The receptacle signal contacts 142 have mating portions 242
extending from the front wall of the dielectric frame 230. The
mating portions 242 are configured to be mated with, and
electrically connected to, corresponding header signal contacts 120
(shown in FIG. 1). The mating portions 242 within each contact
module 140 are arranged in a column. The mating portions 242 define
receptacle type mating ends having a receptacle 244 that is
configured to receive a pin type contact, such as the header signal
contact 120. In the illustrated embodiment, each mating portion 242
is a split beam type of contact having opposed beams 246, 248
defining and flanking the receptacle 244. Other types of mating
portions may be provided in alternative embodiments.
The mating portions 242, grounding contacts 236 and first
receptacle housing 138 together define the header interface 134.

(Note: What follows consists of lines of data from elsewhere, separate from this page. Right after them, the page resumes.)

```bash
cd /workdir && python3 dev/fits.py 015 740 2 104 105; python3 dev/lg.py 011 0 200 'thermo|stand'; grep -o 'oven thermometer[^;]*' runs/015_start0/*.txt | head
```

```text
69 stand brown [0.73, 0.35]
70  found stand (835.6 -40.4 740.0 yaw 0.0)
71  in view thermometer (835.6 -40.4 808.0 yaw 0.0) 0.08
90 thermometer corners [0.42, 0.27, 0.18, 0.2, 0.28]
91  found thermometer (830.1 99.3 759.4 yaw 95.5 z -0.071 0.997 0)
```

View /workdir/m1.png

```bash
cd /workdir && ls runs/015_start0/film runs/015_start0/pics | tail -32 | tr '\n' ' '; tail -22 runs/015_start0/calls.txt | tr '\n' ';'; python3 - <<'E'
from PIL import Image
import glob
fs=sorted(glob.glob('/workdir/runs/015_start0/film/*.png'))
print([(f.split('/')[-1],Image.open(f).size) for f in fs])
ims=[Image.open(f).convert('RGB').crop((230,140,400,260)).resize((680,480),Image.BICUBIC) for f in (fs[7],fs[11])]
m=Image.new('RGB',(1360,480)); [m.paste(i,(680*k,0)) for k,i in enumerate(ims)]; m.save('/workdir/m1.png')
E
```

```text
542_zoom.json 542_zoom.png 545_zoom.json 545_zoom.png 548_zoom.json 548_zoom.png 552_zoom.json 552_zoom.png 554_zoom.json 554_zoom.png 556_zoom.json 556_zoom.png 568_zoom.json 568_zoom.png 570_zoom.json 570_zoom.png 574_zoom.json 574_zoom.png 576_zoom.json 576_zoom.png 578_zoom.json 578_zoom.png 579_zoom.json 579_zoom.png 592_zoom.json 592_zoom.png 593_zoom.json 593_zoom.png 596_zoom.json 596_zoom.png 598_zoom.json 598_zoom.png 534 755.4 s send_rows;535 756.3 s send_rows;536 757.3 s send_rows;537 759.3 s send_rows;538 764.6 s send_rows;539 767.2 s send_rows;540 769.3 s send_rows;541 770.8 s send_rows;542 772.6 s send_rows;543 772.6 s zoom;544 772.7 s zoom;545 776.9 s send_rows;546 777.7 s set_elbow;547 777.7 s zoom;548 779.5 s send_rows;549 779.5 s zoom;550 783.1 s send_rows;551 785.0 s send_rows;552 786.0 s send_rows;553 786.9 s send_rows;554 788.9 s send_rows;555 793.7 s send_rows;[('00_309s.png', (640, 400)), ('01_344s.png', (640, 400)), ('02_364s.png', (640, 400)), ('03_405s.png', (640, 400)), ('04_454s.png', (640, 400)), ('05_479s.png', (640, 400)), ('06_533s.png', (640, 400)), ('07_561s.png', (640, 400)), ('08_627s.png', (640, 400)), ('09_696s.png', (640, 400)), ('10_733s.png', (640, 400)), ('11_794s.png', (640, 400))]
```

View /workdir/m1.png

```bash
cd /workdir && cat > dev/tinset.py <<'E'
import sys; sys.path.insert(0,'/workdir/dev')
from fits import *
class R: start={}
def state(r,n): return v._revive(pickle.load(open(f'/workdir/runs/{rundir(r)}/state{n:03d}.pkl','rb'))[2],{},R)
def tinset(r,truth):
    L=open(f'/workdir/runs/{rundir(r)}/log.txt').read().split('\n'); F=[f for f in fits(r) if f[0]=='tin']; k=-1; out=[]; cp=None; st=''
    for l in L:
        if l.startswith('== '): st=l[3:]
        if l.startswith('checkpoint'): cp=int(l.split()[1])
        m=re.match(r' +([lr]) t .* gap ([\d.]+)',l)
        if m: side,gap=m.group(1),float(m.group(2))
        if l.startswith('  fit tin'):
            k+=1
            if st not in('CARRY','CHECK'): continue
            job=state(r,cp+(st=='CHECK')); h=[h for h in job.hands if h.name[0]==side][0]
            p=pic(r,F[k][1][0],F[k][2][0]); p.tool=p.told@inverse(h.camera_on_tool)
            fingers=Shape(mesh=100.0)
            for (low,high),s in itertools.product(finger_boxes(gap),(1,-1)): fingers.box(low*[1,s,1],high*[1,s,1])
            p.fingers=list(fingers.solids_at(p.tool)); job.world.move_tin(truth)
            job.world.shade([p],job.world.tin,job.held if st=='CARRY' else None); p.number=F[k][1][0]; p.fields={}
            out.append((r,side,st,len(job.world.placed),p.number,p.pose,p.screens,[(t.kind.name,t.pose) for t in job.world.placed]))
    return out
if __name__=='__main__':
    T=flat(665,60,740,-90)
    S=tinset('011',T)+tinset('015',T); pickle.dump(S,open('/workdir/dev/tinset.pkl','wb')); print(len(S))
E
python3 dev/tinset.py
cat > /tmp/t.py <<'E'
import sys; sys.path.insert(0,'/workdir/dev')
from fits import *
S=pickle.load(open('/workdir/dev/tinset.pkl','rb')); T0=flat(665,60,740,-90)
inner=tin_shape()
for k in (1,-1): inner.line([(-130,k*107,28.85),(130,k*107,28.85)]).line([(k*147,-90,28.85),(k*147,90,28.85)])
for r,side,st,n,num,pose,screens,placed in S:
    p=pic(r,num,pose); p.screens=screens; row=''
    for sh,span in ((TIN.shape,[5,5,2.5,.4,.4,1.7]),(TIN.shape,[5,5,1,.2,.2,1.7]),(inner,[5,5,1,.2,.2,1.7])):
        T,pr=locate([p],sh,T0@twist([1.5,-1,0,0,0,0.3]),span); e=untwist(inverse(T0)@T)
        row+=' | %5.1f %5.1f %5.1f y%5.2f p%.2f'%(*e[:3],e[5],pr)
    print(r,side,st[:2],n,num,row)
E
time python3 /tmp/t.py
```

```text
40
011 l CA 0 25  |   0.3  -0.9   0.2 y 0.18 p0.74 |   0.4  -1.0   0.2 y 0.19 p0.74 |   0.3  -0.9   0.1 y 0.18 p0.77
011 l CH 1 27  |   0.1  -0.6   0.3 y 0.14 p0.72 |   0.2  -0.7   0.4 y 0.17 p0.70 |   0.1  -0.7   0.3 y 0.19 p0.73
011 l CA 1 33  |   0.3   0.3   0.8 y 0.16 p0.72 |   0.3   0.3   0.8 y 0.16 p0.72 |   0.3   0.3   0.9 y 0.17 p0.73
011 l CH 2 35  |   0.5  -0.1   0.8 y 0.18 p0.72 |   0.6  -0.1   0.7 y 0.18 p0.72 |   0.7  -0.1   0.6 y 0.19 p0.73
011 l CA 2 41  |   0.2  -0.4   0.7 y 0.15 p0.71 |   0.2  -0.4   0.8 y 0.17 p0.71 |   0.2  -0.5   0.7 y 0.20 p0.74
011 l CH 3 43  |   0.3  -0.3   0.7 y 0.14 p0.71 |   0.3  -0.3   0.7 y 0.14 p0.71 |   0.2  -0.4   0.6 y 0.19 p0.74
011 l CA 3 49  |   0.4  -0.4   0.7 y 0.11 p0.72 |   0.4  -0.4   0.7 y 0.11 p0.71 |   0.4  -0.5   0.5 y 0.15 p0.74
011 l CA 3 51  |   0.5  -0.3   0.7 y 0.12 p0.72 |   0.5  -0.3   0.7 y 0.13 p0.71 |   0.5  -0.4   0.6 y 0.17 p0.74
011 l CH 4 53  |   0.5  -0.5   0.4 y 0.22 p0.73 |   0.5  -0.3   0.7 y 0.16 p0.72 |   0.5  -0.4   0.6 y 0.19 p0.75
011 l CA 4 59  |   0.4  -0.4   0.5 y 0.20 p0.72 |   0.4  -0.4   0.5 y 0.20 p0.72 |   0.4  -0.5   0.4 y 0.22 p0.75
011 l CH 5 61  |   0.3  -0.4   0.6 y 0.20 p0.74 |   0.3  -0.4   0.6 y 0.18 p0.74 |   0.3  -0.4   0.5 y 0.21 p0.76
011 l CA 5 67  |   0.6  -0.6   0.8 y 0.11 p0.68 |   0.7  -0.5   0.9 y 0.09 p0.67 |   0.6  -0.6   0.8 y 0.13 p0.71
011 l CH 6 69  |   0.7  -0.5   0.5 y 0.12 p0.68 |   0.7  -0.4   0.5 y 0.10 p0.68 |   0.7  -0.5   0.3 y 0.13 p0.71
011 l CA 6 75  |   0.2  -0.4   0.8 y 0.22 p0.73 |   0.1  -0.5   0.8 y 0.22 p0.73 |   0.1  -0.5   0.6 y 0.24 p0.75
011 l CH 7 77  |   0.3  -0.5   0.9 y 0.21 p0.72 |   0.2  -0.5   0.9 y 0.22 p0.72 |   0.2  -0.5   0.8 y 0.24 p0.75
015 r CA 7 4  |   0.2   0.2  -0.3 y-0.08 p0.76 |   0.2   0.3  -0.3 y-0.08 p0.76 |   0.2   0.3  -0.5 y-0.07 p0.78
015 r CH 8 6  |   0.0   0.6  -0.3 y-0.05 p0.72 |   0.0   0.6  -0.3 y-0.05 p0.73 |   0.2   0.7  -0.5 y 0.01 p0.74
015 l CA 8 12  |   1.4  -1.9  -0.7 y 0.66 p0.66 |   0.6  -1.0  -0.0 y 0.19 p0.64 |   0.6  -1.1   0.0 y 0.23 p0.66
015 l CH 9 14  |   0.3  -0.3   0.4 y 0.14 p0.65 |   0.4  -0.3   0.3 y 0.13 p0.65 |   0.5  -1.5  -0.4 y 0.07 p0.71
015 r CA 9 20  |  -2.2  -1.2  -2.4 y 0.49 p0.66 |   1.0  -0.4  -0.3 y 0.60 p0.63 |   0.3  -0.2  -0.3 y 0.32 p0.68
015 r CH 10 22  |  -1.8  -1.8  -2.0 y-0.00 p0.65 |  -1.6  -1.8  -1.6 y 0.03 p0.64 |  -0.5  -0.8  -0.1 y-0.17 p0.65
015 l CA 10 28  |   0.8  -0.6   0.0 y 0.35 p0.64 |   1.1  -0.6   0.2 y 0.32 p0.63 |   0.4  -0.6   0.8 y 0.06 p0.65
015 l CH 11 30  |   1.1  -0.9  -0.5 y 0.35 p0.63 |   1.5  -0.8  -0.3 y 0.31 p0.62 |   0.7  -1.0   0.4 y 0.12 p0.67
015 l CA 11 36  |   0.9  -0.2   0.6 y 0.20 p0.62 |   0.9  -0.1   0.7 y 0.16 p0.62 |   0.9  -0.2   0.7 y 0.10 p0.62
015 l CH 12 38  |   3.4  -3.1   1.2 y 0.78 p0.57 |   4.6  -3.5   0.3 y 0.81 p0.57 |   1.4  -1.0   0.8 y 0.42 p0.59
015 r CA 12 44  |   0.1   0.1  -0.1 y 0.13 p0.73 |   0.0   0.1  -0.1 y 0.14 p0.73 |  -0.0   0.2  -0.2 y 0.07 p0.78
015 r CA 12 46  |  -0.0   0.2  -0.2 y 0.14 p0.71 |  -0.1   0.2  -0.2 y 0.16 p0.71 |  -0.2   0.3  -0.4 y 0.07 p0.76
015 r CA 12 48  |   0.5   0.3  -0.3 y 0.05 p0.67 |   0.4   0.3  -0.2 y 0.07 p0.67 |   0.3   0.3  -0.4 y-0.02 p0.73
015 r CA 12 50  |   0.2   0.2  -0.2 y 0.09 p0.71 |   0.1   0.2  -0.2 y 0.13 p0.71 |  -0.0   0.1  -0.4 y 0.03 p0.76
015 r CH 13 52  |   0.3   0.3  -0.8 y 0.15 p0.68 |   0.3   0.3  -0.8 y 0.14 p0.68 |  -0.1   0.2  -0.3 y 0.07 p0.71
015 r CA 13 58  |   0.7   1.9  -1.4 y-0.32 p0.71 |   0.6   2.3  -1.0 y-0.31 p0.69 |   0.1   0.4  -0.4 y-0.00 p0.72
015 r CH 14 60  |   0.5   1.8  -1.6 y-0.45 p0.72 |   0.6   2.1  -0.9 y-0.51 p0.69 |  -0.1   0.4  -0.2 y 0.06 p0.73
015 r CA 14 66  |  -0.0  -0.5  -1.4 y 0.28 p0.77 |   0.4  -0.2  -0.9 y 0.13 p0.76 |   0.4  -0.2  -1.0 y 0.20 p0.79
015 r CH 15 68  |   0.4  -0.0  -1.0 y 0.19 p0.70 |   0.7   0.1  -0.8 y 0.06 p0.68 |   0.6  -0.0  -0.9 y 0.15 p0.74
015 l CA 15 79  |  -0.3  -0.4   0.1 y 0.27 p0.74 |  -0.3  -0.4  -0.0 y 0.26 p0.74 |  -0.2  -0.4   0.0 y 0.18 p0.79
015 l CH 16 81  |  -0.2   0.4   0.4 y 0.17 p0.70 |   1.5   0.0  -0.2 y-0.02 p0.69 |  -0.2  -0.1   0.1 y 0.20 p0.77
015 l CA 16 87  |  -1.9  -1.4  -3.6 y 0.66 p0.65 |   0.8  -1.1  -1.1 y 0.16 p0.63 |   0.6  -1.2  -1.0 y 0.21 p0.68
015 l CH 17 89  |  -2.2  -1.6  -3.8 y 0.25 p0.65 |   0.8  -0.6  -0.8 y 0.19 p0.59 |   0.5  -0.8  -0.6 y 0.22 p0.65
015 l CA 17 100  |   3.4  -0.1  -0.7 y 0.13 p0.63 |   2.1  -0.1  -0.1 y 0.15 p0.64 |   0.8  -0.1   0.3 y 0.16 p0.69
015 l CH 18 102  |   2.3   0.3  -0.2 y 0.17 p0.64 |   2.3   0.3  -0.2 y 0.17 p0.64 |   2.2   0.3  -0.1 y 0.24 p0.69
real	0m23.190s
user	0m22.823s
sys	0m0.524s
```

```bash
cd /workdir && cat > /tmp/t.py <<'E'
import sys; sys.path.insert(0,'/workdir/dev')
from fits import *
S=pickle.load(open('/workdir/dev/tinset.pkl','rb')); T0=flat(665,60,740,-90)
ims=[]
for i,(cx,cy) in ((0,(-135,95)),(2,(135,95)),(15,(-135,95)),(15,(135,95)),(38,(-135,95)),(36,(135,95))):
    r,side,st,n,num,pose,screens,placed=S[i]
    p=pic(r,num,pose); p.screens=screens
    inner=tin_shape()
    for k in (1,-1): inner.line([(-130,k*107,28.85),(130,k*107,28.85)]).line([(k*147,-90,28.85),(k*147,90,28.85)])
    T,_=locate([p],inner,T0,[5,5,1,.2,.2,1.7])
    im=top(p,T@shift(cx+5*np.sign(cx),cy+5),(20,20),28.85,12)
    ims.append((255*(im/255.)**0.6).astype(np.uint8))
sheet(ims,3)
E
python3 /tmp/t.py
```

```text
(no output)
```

For example, the size and shape of the perimeter of the first
receptacle housing 138 as well as the shapes and positions of the
mating portions 242 and grounding contacts 236 define the header
interface 134. For example, the mating portions 242 have a
predetermined pinout defined by the relative positions of the
mating portions 242. The header interface 134 is configured for
mating with the header transition connector 102 (shown in FIG.
1).
In an exemplary embodiment, the receptacle signal contacts 142 are
arranged as differential pairs. In an exemplary embodiment, one of
the receptacle signal contacts 142 of each pair is held by one of
the contact modules 140 of the module unit 240 while the other
receptacle signal contact 142 of the differential pair is held by
the other contact module 140 of the module unit 240. The pair of
receptacle signal contacts 142 is arranged in a row, which defines
the receptacle connector 104 as a pair-in-row receptacle connector
104. The receptacle signal contacts 142 of the pairs are held in
different columns. In an exemplary embodiment, the conductive
holders 210 are designed to provide electrical shielding between
and around respective pairs of the receptacle signal contacts 142.
The conductive holders 210 may provide 360.degree. shielding around
each pair of receptacle signal contacts. The conductive holders 210
provide shielding from electromagnetic interference (EMI) and/or
radio frequency interference (RFI).
FIG. 3 is a front perspective view of a portion of the second
receptacle connector 106 formed in accordance with an exemplary
embodiment and showing one of the contact modules 160 poised for
loading into the second receptacle housing 158. The second
receptacle housing 158 is manufactured from a dielectric material,
such as a plastic material. The second receptacle housing 158
includes a plurality of signal contact openings 300 and a plurality
of ground contacts openings 302 that are through passages that
extend from a mating end 304 through the second receptacle housing
158. The mating end 304 defines a portion of the header interface
154 of the second receptacle connector 106.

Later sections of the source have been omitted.